Y esto, lejos de ser una crítica, es un señalamiento de la realidad, porque en definitiva cuando la gente eligió en el balotaje, eligió candidatos, sí, pero fundamentalmente eligió modelos y formas de ejercer el gobierno. Definió por cosas que, como decía el expresidente José Mujica, representan el cerno de la lucha política; donde colocamos el esfuerzo mayor sin dejar a nadie por el camino, sabiendo incluso… y por eso hay que andar fino a la hora de decidir o de cortar, que, si usted troza el tocino más gordo para un lado, para el otro va a caer el más flaco y, por tanto, seguramente habrá consecuencias.
Y el resultado de ese gobierno de signo liberal ha sido la distancia permanente con el pelotón, porque ha estado a kilómetros de consolidar un modelo de desarrollo con equidad, porque cuando apretó el zapato encaminó un ajuste pesado para el bolsillo de los trabajadores, porque contuvo el gasto y porque además azuzó la desinversión social en los años más críticos, para luego cuando la tragedia de la pandemia quedaba por el camino, comenzar una expansión tardía y desordenada del gasto público en el último año del período.
Y esto implicó derivaciones importantes porque esta secuencia que estoy relatando no solo impidió una recuperación sostenida para los sectores más empobrecidos, sino que dejó comprometidas las finanzas públicas a futuro, con un déficit fiscal elevado, un endeudamiento creciente y un deterioro estructural del gasto. Entregaron un país con el mayor déficit fiscal de los últimos 35 años de vida institucional.
Y esto es muy relevante porque el análisis de la política económica revela una profunda falta de visión estratégica. El crecimiento económico fue bajo y volátil, sostenido más por factores coyunturales como el fin de la sequía o la reactivación de proyectos heredados, que por políticas genuinas del gobierno.
La inversión se mantuvo estancada, sin un plan nacional que articulara el desarrollo productivo. En este marco, las medidas adoptadas resultaron claramente procíclicas: se recortó el gasto en momentos de contracción y se expandió en contextos de recuperación, contraviniendo las recomendaciones básicas de la política contracíclica moderna.
La política salarial impulsada por el gobierno saliente consolidó una pérdida de poder adquisitivo acumulada para la mayoría de los trabajadores, en especial los de menores ingresos. Incluso, el salario mínimo lejos de ejercer un rol redistributivo, acompañó apenas la media, sin generar mejoras sustantivas en los trabajadores más sumergidos.

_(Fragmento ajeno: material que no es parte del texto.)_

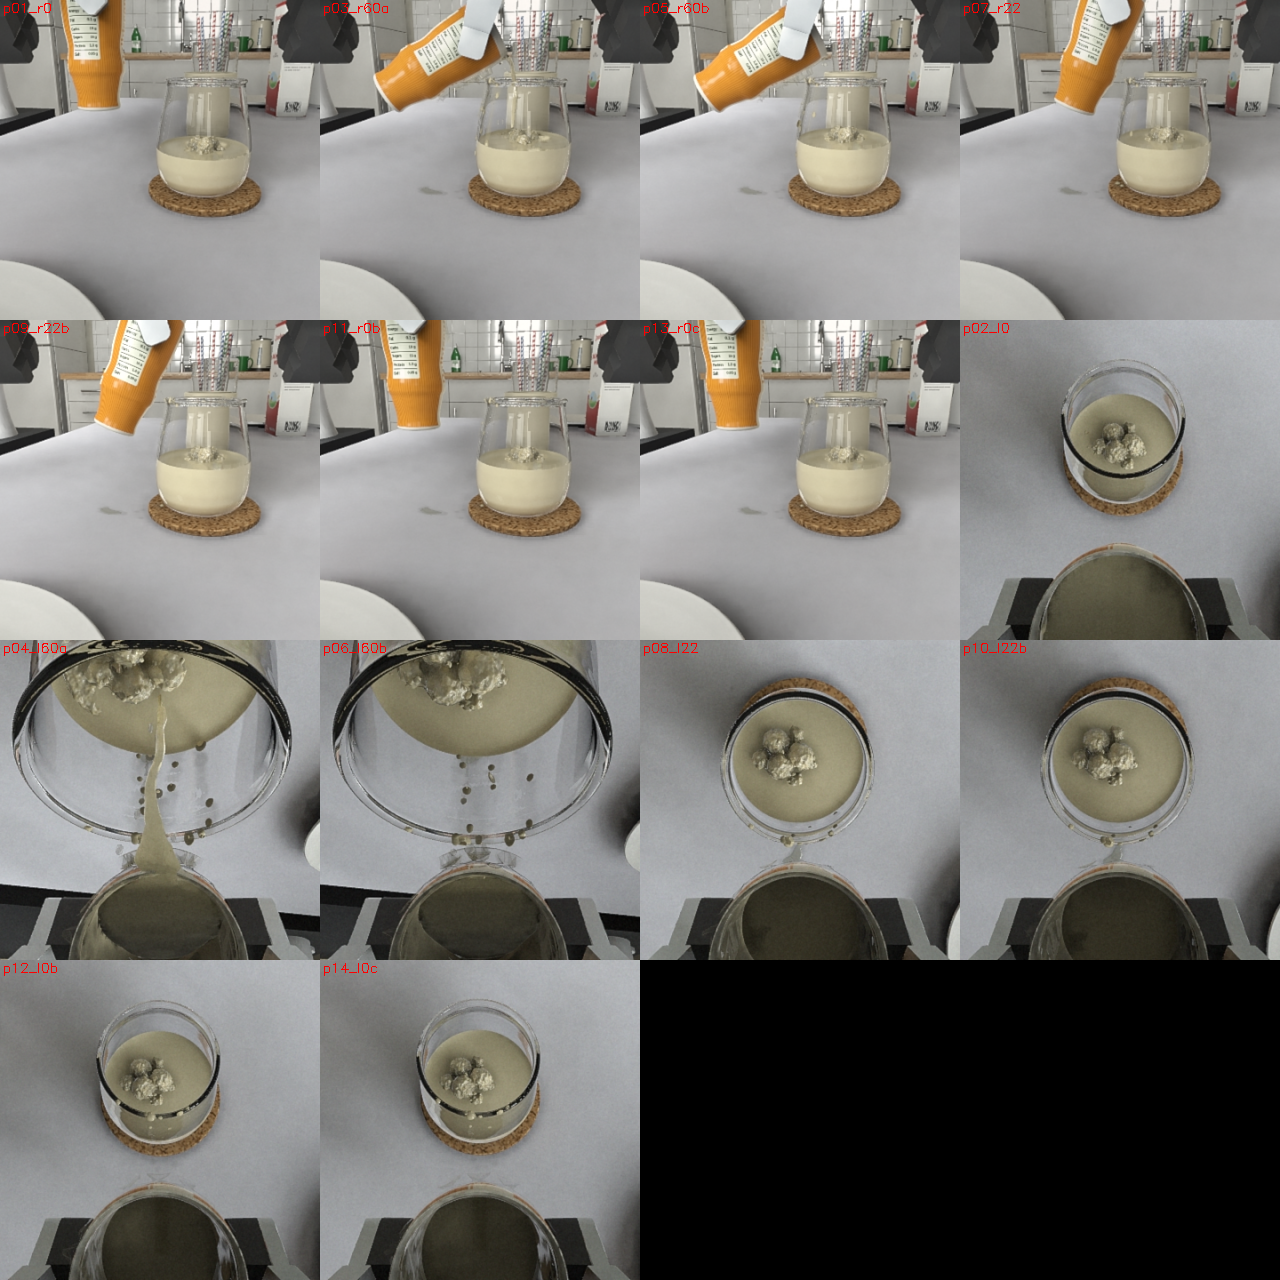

En paralelo, los datos sobre pobreza, desigualdad e indigencia revelan una realidad preocupante: la recuperación económica no benefició de forma equitativa a todos los sectores. La pobreza infantil, la situación de calle y la creciente exclusión de los sectores populares ponen en evidencia la ausencia de políticas públicas eficaces para contener las consecuencias sociales del ajuste.
La desprotección de la infancia y la insuficiencia de la respuesta estatal frente a fenómenos de exclusión severa, como la población de calle urbana, reflejan una falta de prioridad política hacia los derechos más fundamentales o un rotundo fracaso de lo que trataron de hacer y no pudieron.
Que uno de cada tres niños sea pobre no solo es injusto, sino que es agraviante y vergonzante para el país que antaño fuera la suiza de América o el país de la tacita de plata. Un país que siempre se enorgulleció de su sistema de protección y de amparo social y por su inclinación por forjar un Estado protector que oficie como poncho de los más débiles.
En fin, nadie tiene el patrimonio sobre la sensibilidad en este tema, algunos tendrán más responsabilidad que otros, o no, pero lo que no podemos es darnos el lujo de no trabajar juntos para que estas cifras sean abatidas en el corto plazo.
(*) Diputado del Espacio 609, Convergencia Popular (Lista 46).